Equipment Financing| Leasing

Equipment Financing
When most people think of equipment, they don’t think of office furniture or a pizza oven. However, in terms of an equipment lease, these are considered equipment just like a large milling machine or construction implement. Any tangible asset other than property or buildings, used in the operation of a business may be considered business equipment.  As such, there is potential to finance or lease the equipement whether you currently own or need to purchase.

Did you know?
Lease payments are usually 100% tax deductible, which allows you to deduct the payments as a business expense. 
Sample List of Business Equipment We Can Finance

We provide lease financing for a wide range of equipment in a number of different industries, including:

  • Manufacturing: production equipment, material handling equipment
  • Transportation: tractors, trailers
  • Construction: loaders, backhoes, cranes
  • Business Services and Information Systems: computers, furnishings, fixtures, hardware, software, furniture
  • Resource Equipment: logging equipment, electric shovels, compressors, drilling equipment
  • Medical & Health Services: x-ray machines, ultrasound machines, furniture
  • Agriculture: combines, ploughs, tractors
  • Restaurant Equipment: fridge, ovens, freezers

How Does Equipment Leasing Work?

In simple terms leasing has some similarities to a loan, however it’s the lender that buys the equipment and then leases (rents) it back to you for a flat monthly fee.
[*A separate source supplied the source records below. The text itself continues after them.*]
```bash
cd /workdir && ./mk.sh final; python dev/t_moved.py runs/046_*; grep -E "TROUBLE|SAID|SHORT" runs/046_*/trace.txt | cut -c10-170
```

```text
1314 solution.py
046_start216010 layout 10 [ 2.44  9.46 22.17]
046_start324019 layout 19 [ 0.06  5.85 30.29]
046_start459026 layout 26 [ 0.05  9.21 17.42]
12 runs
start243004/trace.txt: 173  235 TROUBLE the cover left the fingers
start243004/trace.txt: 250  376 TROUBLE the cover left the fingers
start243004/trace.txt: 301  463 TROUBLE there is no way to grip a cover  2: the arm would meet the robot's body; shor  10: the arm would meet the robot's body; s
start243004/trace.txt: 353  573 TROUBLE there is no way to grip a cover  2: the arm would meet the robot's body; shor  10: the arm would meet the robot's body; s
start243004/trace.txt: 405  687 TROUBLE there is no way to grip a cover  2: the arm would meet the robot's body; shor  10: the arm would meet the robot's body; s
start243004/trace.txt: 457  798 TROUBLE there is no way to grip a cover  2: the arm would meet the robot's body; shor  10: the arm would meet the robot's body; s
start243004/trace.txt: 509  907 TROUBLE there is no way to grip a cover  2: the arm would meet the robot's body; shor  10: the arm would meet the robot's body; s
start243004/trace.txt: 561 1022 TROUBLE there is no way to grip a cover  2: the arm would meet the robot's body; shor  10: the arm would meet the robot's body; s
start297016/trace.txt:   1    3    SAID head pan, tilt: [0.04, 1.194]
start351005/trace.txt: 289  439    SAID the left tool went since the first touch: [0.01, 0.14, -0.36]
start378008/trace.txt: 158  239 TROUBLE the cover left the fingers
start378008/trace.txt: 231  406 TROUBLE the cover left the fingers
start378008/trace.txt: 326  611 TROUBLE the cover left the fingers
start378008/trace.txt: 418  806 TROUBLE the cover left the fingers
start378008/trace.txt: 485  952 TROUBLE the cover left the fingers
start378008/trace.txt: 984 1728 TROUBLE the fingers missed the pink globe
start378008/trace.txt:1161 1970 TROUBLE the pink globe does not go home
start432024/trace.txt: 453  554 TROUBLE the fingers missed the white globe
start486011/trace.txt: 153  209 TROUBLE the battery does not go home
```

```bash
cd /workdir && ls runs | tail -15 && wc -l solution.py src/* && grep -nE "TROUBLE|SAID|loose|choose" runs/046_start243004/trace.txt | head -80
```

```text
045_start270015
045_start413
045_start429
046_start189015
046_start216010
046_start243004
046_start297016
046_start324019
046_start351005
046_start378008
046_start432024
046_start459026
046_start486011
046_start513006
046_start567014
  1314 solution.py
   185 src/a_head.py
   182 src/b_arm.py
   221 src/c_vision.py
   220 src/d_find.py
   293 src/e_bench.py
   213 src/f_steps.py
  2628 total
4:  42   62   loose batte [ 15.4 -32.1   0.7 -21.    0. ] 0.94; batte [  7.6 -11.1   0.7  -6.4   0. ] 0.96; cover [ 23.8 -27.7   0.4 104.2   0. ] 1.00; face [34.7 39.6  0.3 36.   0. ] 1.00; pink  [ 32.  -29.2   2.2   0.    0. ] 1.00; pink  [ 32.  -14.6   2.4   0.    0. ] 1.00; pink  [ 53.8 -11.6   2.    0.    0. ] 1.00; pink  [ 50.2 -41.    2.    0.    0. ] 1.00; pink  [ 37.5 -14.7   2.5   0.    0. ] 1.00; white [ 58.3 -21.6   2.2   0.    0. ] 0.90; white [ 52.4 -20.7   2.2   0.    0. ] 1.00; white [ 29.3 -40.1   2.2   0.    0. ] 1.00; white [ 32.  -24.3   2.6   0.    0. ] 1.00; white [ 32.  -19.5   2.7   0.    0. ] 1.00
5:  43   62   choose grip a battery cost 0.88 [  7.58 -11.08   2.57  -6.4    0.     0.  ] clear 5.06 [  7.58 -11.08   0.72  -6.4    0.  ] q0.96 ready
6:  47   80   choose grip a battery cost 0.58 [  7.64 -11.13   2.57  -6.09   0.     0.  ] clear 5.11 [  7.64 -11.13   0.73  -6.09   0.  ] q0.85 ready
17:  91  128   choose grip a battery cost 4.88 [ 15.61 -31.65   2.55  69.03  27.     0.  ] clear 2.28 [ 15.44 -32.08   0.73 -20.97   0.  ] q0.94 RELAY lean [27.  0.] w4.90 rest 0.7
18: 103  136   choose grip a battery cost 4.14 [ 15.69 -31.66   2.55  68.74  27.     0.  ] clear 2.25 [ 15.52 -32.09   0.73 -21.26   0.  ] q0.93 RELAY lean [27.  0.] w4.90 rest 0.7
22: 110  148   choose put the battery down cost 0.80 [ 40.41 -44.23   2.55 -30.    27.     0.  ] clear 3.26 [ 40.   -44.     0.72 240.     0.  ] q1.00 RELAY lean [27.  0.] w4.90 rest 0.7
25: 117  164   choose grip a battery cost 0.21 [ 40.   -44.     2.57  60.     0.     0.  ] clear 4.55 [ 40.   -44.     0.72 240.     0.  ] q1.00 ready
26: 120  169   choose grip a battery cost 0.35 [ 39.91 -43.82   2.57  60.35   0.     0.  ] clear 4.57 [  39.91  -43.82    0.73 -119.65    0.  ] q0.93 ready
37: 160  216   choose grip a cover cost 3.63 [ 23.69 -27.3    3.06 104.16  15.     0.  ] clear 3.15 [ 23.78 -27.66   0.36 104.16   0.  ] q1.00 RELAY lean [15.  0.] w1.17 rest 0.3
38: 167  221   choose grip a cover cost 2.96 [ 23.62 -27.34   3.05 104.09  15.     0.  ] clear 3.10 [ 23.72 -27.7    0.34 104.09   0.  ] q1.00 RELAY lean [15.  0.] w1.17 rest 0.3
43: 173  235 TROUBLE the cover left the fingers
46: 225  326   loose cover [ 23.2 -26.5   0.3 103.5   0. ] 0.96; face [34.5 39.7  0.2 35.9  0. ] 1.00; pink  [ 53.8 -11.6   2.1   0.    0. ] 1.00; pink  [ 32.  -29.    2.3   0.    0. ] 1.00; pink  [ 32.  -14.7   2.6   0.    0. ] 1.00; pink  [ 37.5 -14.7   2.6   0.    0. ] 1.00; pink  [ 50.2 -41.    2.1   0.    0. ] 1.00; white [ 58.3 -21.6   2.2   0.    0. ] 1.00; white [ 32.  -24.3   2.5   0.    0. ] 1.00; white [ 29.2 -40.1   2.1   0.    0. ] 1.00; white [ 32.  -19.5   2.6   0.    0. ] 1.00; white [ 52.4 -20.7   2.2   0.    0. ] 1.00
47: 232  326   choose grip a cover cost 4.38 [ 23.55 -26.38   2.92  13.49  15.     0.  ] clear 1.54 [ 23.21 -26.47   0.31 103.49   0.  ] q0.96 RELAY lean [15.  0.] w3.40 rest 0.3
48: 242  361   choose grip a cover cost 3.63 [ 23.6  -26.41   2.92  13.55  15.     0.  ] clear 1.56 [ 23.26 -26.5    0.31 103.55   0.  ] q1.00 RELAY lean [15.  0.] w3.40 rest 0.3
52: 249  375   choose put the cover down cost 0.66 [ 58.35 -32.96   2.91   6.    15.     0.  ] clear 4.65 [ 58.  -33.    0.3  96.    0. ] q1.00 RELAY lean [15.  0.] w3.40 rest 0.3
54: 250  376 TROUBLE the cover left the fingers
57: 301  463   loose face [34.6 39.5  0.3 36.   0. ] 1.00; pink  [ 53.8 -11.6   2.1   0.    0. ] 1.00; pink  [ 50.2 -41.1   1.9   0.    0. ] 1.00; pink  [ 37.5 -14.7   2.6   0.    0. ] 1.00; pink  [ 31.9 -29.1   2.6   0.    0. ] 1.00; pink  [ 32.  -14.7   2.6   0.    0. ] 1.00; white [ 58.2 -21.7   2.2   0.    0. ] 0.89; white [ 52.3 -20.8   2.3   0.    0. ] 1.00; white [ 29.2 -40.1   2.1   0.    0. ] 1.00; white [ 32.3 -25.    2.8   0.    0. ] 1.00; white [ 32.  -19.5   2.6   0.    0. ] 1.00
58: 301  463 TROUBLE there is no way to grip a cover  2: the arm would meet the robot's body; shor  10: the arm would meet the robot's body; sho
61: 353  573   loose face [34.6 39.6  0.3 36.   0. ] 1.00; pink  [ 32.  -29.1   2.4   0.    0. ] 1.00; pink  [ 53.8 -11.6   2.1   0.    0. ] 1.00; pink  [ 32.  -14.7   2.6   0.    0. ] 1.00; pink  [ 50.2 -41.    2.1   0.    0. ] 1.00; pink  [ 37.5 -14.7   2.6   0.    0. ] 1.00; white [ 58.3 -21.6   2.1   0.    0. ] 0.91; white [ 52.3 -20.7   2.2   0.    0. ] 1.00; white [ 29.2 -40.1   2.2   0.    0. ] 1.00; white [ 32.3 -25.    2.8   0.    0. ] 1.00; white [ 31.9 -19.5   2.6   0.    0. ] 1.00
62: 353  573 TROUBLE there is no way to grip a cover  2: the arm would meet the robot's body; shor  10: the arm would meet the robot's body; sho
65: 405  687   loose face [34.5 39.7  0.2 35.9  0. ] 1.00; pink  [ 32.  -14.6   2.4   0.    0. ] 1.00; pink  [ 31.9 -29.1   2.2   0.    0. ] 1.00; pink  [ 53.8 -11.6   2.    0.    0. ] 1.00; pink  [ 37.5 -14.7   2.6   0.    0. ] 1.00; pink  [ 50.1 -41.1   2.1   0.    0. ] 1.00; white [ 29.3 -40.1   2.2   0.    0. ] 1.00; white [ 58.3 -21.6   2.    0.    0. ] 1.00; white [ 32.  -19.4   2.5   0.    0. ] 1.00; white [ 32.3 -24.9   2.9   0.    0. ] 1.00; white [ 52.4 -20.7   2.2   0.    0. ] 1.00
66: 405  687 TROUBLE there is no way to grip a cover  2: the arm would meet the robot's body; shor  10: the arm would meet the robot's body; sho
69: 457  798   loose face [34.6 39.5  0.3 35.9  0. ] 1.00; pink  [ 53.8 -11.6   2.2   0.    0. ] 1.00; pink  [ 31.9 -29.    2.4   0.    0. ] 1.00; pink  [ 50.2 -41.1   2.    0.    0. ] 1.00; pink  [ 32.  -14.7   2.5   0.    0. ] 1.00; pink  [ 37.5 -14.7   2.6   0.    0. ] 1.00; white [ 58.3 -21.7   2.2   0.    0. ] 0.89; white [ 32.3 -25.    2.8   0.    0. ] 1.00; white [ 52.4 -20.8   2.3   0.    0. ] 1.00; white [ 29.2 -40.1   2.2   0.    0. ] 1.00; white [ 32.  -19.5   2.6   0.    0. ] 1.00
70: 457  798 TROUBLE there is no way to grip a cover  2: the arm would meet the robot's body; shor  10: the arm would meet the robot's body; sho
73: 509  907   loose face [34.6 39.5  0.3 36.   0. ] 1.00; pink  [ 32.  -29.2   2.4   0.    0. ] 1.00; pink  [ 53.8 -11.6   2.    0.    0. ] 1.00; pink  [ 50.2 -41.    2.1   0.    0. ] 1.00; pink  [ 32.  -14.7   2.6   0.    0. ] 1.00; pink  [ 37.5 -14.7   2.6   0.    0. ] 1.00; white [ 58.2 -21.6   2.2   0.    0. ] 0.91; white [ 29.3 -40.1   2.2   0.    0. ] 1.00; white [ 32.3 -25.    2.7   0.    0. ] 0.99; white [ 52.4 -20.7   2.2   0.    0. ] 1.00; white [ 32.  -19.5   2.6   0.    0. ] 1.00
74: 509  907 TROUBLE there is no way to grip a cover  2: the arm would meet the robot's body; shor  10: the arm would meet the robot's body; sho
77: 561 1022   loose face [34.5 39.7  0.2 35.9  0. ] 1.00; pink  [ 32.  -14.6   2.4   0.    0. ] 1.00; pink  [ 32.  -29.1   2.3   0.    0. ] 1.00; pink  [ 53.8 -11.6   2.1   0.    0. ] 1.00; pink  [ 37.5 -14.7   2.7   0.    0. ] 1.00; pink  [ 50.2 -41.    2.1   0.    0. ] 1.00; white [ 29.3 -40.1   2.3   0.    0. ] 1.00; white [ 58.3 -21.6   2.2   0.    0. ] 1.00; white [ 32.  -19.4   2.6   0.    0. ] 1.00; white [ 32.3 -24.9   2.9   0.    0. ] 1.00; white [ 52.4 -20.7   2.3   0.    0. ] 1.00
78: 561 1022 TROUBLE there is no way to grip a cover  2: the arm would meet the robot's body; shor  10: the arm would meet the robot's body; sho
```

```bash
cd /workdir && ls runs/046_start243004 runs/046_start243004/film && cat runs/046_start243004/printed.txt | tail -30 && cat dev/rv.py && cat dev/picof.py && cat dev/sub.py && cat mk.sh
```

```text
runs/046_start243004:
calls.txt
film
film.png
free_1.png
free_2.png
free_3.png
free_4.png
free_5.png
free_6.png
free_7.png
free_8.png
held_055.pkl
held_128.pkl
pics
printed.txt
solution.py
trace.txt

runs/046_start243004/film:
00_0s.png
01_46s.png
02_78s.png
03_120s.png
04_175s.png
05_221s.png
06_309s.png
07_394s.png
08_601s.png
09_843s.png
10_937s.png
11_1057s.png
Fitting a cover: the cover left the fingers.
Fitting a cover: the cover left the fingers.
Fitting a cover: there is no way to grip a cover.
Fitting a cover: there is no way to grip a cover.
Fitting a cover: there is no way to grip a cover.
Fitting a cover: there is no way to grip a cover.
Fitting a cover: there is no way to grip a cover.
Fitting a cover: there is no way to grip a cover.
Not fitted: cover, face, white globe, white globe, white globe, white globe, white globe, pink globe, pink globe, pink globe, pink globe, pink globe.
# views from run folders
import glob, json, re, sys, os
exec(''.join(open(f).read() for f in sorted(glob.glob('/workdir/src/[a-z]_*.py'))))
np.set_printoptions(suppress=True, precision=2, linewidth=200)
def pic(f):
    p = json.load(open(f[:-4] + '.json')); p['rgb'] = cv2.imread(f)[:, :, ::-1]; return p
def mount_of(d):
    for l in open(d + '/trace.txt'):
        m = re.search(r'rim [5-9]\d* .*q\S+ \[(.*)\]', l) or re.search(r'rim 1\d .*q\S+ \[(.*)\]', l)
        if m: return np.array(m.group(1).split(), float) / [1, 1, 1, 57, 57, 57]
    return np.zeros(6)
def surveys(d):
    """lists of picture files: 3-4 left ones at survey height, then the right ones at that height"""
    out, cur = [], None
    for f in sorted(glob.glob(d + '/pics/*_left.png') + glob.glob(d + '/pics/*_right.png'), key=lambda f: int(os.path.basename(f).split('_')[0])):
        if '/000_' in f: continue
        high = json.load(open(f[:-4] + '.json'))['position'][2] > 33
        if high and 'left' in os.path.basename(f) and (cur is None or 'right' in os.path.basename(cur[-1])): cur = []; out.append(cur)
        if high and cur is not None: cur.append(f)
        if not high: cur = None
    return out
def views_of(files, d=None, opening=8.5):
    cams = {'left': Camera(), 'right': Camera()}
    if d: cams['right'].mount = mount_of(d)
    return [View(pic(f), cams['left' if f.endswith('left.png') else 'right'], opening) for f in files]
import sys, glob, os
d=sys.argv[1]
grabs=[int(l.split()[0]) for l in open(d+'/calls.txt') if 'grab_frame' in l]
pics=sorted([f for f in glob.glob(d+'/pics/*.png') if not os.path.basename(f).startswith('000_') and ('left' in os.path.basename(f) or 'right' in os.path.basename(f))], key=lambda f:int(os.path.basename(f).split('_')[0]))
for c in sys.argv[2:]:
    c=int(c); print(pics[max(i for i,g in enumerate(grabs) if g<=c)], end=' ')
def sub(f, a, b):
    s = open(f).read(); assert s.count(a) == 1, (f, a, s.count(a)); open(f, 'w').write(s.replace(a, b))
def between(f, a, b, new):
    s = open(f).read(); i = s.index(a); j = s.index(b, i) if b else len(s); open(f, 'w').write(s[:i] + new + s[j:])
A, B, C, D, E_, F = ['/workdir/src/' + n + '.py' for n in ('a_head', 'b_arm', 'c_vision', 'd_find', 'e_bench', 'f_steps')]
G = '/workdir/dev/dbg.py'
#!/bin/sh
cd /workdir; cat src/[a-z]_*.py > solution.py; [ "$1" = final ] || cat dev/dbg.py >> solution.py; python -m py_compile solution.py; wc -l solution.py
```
Most equipment leases come at a fixed interest rate and fixed term to keep those payments the same every month. Rates can vary depending upon the leasing company and your credit profile (anywhere between high single digits and 30% or more), so it makes a lot of sense to shop around before you commit. At the end of the predetermined lease term, the business owner may be able to purchase the equipment at fair market value, or a predetermined amount—sometimes for as little as $1.

Leasing is particularly attractive to business owners who need equipment that becomes outdated quickly, or is expected to suffer a lot of wear and tear over the course its useful life, because it allows the business to regularly update equipment at the end of the lease term.